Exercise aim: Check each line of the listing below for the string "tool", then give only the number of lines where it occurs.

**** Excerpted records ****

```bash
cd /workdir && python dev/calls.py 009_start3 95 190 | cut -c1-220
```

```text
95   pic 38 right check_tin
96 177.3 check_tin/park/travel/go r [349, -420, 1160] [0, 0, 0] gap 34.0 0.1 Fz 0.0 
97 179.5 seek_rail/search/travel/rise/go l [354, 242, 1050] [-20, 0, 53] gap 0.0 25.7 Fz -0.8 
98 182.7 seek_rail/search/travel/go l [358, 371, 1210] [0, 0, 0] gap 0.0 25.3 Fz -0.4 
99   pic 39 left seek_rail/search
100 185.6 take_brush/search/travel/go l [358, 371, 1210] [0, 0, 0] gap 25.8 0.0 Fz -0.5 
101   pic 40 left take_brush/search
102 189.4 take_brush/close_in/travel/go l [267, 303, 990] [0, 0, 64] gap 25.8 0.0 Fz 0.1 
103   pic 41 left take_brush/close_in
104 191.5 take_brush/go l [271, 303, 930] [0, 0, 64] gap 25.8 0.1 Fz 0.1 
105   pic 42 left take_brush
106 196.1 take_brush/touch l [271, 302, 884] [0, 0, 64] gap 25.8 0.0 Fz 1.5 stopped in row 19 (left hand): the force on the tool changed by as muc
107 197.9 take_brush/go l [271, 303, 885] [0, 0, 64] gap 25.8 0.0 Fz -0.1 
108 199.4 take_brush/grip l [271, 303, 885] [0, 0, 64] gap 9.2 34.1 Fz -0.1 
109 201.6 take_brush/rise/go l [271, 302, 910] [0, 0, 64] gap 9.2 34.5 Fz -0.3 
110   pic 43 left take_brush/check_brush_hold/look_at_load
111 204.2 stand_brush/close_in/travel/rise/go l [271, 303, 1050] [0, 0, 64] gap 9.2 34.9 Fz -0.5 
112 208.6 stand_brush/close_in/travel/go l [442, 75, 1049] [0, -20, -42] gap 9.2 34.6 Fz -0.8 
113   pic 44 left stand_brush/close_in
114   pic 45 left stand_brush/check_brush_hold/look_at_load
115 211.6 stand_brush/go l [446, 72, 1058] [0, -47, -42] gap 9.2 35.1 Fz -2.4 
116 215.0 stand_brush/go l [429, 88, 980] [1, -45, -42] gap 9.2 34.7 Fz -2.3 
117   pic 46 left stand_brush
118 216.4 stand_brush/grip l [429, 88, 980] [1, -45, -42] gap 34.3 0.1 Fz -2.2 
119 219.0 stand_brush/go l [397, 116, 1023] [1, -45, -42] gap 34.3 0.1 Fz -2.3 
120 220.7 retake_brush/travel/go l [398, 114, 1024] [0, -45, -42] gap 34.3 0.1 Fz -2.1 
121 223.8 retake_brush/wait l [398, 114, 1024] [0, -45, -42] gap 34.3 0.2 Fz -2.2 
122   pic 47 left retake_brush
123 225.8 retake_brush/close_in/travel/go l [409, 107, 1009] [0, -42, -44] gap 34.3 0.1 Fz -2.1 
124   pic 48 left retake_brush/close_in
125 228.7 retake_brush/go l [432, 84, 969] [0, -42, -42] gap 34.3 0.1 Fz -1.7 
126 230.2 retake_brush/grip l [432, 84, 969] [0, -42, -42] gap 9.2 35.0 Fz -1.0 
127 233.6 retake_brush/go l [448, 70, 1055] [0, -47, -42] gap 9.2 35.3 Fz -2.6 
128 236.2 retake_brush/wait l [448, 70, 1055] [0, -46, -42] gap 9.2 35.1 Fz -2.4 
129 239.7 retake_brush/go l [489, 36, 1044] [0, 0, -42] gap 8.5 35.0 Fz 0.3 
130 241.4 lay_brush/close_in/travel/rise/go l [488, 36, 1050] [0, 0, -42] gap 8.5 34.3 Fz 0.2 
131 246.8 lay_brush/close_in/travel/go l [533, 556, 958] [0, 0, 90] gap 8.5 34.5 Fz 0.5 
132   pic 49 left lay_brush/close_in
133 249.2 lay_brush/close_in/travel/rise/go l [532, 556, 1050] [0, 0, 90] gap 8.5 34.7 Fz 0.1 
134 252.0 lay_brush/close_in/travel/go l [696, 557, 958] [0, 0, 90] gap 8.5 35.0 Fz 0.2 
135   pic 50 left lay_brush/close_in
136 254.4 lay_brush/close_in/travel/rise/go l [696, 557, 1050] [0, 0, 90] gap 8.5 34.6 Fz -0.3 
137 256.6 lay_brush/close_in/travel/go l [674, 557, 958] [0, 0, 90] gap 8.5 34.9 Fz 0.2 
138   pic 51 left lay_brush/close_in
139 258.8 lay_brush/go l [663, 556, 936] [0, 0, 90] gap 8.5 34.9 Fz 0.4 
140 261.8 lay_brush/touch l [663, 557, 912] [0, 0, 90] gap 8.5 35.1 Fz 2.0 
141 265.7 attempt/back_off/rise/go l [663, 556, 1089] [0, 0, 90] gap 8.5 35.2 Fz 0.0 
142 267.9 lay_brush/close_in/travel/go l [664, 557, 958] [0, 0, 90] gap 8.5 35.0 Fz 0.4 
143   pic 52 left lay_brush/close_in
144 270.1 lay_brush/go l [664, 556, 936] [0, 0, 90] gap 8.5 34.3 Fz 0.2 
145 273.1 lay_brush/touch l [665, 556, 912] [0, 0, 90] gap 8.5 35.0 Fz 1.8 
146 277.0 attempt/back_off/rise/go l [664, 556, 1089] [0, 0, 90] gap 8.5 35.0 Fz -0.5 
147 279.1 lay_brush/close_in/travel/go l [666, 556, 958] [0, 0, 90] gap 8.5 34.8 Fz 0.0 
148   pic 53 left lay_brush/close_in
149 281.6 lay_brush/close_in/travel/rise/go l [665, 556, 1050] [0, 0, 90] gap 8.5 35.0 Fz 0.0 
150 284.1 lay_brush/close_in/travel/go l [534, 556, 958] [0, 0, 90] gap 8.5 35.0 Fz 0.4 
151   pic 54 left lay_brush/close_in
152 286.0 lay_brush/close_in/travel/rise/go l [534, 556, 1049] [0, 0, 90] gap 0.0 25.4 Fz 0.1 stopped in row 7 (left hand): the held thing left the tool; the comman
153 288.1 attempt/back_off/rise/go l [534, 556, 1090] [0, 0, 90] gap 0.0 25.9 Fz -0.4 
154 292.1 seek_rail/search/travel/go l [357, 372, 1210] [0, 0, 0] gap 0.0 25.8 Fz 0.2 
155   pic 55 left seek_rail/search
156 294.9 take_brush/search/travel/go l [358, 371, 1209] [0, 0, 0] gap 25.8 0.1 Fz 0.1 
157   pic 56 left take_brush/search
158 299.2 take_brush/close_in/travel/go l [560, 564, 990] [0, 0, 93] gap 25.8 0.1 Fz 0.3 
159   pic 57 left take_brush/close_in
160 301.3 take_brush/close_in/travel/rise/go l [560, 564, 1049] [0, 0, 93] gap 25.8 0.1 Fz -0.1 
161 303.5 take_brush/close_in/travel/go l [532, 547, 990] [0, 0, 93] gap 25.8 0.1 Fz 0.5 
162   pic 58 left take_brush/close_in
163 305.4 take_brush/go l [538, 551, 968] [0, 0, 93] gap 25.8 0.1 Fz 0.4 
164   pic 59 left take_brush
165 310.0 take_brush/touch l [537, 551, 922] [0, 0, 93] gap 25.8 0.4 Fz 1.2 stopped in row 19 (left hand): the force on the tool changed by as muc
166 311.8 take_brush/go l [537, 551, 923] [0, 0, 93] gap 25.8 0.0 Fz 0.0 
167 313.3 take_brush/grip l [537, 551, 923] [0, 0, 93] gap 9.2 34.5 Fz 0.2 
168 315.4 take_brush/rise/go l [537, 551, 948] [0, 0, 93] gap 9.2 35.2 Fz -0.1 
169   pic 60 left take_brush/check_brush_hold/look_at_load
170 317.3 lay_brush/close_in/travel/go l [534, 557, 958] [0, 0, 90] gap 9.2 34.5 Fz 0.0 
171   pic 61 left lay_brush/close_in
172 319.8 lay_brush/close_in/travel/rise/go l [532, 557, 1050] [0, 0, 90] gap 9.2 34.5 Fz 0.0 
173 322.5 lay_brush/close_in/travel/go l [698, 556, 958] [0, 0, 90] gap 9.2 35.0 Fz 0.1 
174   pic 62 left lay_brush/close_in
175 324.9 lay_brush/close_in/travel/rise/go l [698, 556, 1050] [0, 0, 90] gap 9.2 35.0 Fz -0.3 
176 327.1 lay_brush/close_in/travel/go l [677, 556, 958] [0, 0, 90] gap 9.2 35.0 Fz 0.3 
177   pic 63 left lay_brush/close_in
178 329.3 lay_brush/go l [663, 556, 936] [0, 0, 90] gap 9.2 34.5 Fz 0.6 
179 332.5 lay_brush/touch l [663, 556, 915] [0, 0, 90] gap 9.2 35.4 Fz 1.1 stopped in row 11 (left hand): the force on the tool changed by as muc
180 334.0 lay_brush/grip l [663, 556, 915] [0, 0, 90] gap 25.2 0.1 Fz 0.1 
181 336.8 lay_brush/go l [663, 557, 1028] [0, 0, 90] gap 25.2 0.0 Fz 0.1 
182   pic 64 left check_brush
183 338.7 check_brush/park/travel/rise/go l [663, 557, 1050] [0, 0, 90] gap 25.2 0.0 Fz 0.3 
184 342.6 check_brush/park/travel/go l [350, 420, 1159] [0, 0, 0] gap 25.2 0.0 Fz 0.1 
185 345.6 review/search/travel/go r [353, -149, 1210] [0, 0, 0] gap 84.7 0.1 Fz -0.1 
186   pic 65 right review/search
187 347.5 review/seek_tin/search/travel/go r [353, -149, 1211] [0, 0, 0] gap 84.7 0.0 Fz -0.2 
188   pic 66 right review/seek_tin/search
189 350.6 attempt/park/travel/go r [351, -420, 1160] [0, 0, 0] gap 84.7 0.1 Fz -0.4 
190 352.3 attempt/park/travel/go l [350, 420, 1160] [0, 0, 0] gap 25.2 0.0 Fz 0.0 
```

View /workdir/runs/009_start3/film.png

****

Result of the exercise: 4